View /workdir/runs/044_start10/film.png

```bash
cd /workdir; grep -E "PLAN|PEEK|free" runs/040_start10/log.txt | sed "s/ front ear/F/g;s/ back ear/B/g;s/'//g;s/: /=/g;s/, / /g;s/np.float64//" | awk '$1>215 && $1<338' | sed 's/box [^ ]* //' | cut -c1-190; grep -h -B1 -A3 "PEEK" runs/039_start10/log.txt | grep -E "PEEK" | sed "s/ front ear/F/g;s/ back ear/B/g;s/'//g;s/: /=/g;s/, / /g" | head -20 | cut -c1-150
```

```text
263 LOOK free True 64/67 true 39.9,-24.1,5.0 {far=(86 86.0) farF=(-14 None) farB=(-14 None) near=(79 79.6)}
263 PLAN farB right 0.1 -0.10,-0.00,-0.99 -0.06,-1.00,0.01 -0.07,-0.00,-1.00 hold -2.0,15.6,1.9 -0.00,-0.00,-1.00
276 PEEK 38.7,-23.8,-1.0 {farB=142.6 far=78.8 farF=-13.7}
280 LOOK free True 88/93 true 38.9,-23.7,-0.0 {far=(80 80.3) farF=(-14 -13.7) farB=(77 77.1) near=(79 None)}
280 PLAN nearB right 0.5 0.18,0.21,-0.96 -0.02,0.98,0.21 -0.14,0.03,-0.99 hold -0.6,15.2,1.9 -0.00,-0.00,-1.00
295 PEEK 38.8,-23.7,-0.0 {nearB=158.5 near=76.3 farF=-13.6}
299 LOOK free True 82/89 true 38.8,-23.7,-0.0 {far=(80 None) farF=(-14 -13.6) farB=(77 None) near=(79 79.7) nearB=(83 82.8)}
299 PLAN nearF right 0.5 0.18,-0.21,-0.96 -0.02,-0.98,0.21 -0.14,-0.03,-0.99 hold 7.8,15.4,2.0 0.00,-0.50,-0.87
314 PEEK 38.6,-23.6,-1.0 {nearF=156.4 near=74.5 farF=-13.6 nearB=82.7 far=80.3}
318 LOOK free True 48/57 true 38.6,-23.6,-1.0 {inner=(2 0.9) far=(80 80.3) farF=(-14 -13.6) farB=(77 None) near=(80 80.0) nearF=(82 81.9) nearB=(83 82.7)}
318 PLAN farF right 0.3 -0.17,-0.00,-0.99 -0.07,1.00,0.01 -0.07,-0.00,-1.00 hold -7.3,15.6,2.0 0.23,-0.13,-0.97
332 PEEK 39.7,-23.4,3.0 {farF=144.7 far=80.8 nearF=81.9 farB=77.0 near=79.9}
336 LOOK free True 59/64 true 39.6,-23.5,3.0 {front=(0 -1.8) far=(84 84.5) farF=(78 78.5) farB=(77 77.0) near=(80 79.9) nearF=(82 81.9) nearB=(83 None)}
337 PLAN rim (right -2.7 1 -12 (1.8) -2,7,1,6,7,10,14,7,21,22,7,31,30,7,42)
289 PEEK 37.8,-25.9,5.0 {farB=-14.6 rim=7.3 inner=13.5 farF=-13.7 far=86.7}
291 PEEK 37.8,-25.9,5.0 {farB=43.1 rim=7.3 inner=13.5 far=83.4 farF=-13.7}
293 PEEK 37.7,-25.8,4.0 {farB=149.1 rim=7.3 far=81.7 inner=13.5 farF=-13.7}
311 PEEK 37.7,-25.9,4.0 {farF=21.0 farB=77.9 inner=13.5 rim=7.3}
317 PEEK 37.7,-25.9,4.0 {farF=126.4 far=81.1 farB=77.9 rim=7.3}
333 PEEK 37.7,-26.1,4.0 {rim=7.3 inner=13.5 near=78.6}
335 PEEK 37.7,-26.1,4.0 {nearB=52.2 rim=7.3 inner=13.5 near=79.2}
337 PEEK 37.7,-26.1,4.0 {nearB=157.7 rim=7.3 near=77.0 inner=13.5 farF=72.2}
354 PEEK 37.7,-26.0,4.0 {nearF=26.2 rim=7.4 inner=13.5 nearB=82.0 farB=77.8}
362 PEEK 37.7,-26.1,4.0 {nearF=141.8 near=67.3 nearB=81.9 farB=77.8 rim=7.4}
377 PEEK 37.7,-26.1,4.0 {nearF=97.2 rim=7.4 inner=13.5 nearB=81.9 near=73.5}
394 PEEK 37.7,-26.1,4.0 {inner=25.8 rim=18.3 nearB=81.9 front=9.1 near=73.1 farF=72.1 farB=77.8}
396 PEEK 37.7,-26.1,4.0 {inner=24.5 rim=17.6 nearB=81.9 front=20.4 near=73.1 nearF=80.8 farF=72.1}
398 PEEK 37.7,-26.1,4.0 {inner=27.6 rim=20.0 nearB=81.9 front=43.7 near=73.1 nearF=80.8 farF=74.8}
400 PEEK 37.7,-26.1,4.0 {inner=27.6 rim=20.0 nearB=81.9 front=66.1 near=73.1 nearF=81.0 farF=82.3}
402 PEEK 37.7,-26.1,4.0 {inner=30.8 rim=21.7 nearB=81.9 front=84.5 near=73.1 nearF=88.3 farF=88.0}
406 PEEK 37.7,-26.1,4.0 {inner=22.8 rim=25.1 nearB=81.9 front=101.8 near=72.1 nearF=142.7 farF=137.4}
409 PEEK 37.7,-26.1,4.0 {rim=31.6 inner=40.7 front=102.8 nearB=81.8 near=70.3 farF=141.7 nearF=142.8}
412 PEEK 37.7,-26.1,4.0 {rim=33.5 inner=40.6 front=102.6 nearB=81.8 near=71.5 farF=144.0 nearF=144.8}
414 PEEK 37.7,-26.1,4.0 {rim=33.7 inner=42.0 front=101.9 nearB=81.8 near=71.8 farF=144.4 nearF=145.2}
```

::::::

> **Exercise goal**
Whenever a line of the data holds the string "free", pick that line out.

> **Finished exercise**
cd /workdir; grep -E "PLAN|PEEK|free" runs/040_start10/log.txt | sed "s/ front ear/F/g;s/ back ear/B/g;s/'//g;s/: /=/g;s/, / /g;s/np.float64//" | awk '$1>215 && $1<338' | sed 's/box [^ ]* //' | cut -c1-190; grep -h -B1 -A3 "PEEK" runs/039_start10/log.txt | grep -E "PEEK" | sed "s/ front ear/F/g;s/ back ear/B/g;s/'//g;s/: /=/g;s/, / /g" | head -20 | cut -c1-150
263 LOOK free True 64/67 true 39.9,-24.1,5.0 {far=(86 86.0) farF=(-14 None) farB=(-14 None) near=(79 79.6)}
280 LOOK free True 88/93 true 38.9,-23.7,-0.0 {far=(80 80.3) farF=(-14 -13.7) farB=(77 77.1) near=(79 None)}
299 LOOK free True 82/89 true 38.8,-23.7,-0.0 {far=(80 None) farF=(-14 -13.6) farB=(77 None) near=(79 79.7) nearB=(83 82.8)}
318 LOOK free True 48/57 true 38.6,-23.6,-1.0 {inner=(2 0.9) far=(80 80.3) farF=(-14 -13.6) farB=(77 None) near=(80 80.0) nearF=(82 81.9) nearB=(83 82.7)}
336 LOOK free True 59/64 true 39.6,-23.5,3.0 {front=(0 -1.8) far=(84 84.5) farF=(78 78.5) farB=(77 77.0) near=(80 79.9) nearF=(82 81.9) nearB=(83 None)}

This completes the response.